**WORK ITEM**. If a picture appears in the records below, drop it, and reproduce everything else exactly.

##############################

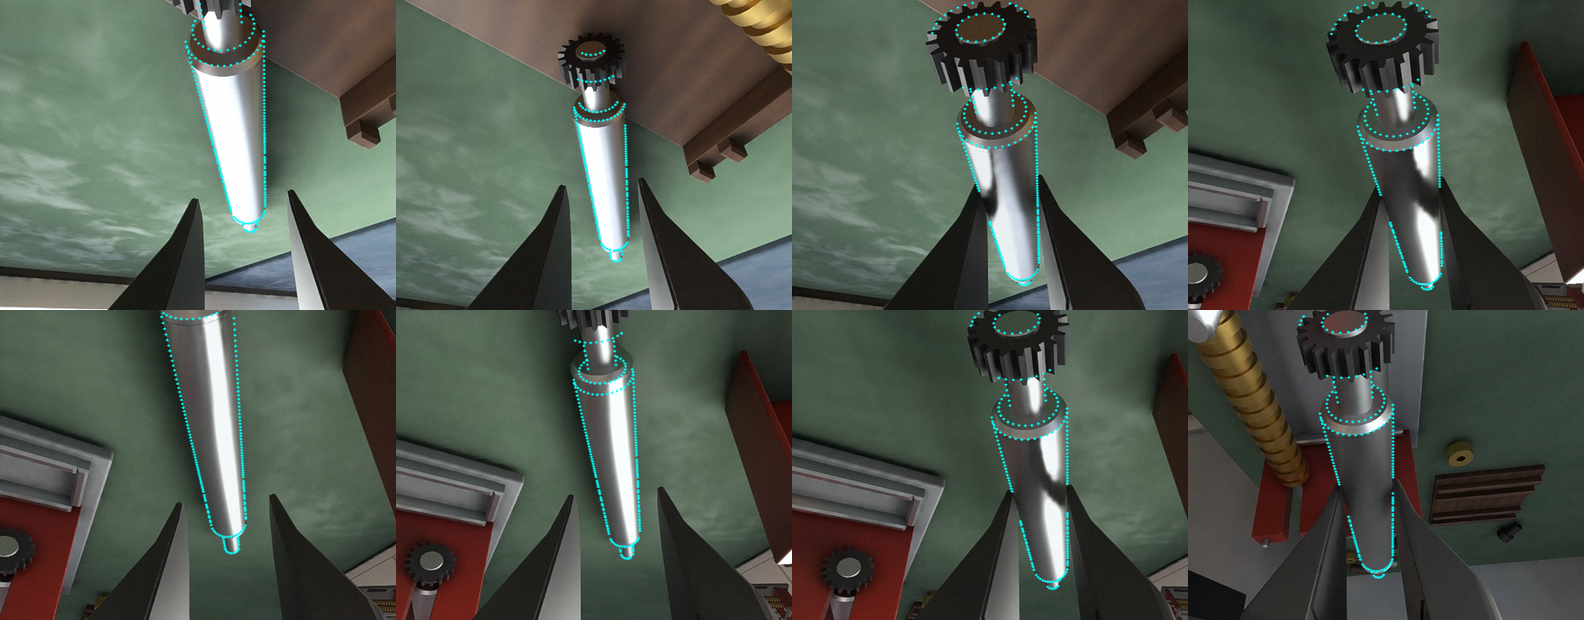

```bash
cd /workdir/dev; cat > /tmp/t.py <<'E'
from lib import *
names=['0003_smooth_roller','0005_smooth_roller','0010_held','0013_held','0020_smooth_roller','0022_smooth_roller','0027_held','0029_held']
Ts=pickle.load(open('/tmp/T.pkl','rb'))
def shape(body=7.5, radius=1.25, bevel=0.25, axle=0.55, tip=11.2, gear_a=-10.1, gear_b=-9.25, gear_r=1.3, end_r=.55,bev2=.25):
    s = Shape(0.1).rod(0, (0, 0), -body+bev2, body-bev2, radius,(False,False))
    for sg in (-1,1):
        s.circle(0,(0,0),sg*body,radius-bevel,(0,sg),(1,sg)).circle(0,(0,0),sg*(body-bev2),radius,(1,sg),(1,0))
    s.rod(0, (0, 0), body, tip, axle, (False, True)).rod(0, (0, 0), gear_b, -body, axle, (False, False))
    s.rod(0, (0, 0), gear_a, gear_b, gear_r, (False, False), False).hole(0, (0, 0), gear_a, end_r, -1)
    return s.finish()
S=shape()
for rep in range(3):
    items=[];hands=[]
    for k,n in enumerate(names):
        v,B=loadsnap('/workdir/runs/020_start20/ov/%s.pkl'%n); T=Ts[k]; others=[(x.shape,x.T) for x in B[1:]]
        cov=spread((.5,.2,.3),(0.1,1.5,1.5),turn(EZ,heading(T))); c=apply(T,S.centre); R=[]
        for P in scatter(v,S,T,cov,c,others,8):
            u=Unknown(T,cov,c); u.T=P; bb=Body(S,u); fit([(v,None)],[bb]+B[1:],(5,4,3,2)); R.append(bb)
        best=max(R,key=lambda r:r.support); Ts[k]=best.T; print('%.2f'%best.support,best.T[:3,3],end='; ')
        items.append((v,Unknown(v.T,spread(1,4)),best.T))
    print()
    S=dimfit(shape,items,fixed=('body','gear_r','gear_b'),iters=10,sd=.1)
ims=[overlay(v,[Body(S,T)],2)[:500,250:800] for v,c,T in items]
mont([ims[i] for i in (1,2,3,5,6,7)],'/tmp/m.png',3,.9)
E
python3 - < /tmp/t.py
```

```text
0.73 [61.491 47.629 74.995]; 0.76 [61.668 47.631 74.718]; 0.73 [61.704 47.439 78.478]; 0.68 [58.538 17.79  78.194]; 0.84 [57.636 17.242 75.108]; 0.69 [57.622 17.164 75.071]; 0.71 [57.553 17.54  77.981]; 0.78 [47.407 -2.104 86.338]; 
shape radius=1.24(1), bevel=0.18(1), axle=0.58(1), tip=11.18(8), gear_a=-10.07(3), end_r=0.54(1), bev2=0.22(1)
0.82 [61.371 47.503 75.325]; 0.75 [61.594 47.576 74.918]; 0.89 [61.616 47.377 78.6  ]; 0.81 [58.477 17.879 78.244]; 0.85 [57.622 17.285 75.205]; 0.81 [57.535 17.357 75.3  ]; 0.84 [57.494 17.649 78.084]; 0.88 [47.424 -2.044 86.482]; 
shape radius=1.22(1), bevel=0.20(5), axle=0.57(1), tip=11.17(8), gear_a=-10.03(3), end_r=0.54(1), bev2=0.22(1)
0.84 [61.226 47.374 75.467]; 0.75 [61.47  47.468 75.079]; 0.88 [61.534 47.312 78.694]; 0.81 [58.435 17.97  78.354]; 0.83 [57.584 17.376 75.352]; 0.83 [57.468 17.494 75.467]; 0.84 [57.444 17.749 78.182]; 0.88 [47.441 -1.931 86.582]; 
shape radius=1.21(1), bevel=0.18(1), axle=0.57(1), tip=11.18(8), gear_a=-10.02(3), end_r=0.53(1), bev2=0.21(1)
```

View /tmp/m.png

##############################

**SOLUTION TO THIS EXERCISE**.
```bash
cd /workdir/dev; cat > /tmp/t.py <<'E'
from lib import *
names=['0003_smooth_roller','0005_smooth_roller','0010_held','0013_held','0020_smooth_roller','0022_smooth_roller','0027_held','0029_held']
Ts=pickle.load(open('/tmp/T.pkl','rb'))
def shape(body=7.5, radius=1.25, bevel=0.25, axle=0.55, tip=11.2, gear_a=-10.1, gear_b=-9.25, gear_r=1.3, end_r=.55,bev2=.25):
    s = Shape(0.1).rod(0, (0, 0), -body+bev2, body-bev2, radius,(False,False))
    for sg in (-1,1):
        s.circle(0,(0,0),sg*body,radius-bevel,(0,sg),(1,sg)).circle(0,(0,0),sg*(body-bev2),radius,(1,sg),(1,0))
    s.rod(0, (0, 0), body, tip, axle, (False, True)).rod(0, (0, 0), gear_b, -body, axle, (False, False))
    s.rod(0, (0, 0), gear_a, gear_b, gear_r, (False, False), False).hole(0, (0, 0), gear_a, end_r, -1)
    return s.finish()
S=shape()
for rep in range(3):
    items=[];hands=[]
    for k,n in enumerate(names):
        v,B=loadsnap('/workdir/runs/020_start20/ov/%s.pkl'%n); T=Ts[k]; others=[(x.shape,x.T) for x in B[1:]]
        cov=spread((.5,.2,.3),(0.1,1.5,1.5),turn(EZ,heading(T))); c=apply(T,S.centre); R=[]
        for P in scatter(v,S,T,cov,c,others,8):
            u=Unknown(T,cov,c); u.T=P; bb=Body(S,u); fit([(v,None)],[bb]+B[1:],(5,4,3,2)); R.append(bb)
        best=max(R,key=lambda r:r.support); Ts[k]=best.T; print('%.2f'%best.support,best.T[:3,3],end='; ')
        items.append((v,Unknown(v.T,spread(1,4)),best.T))
    print()
    S=dimfit(shape,items,fixed=('body','gear_r','gear_b'),iters=10,sd=.1)
ims=[overlay(v,[Body(S,T)],2)[:500,250:800] for v,c,T in items]
mont([ims[i] for i in (1,2,3,5,6,7)],'/tmp/m.png',3,.9)
E
python3 - < /tmp/t.py
```

```text
0.73 [61.491 47.629 74.995]; 0.76 [61.668 47.631 74.718]; 0.73 [61.704 47.439 78.478]; 0.68 [58.538 17.79  78.194]; 0.84 [57.636 17.242 75.108]; 0.69 [57.622 17.164 75.071]; 0.71 [57.553 17.54  77.981]; 0.78 [47.407 -2.104 86.338]; 
shape radius=1.24(1), bevel=0.18(1), axle=0.58(1), tip=11.18(8), gear_a=-10.07(3), end_r=0.54(1), bev2=0.22(1)
0.82 [61.371 47.503 75.325]; 0.75 [61.594 47.576 74.918]; 0.89 [61.616 47.377 78.6  ]; 0.81 [58.477 17.879 78.244]; 0.85 [57.622 17.285 75.205]; 0.81 [57.535 17.357 75.3  ]; 0.84 [57.494 17.649 78.084]; 0.88 [47.424 -2.044 86.482]; 
shape radius=1.22(1), bevel=0.20(5), axle=0.57(1), tip=11.17(8), gear_a=-10.03(3), end_r=0.54(1), bev2=0.22(1)
0.84 [61.226 47.374 75.467]; 0.75 [61.47  47.468 75.079]; 0.88 [61.534 47.312 78.694]; 0.81 [58.435 17.97  78.354]; 0.83 [57.584 17.376 75.352]; 0.83 [57.468 17.494 75.467]; 0.84 [57.444 17.749 78.182]; 0.88 [47.441 -1.931 86.582]; 
shape radius=1.21(1), bevel=0.18(1), axle=0.57(1), tip=11.18(8), gear_a=-10.02(3), end_r=0.53(1), bev2=0.21(1)
```

View /tmp/m.png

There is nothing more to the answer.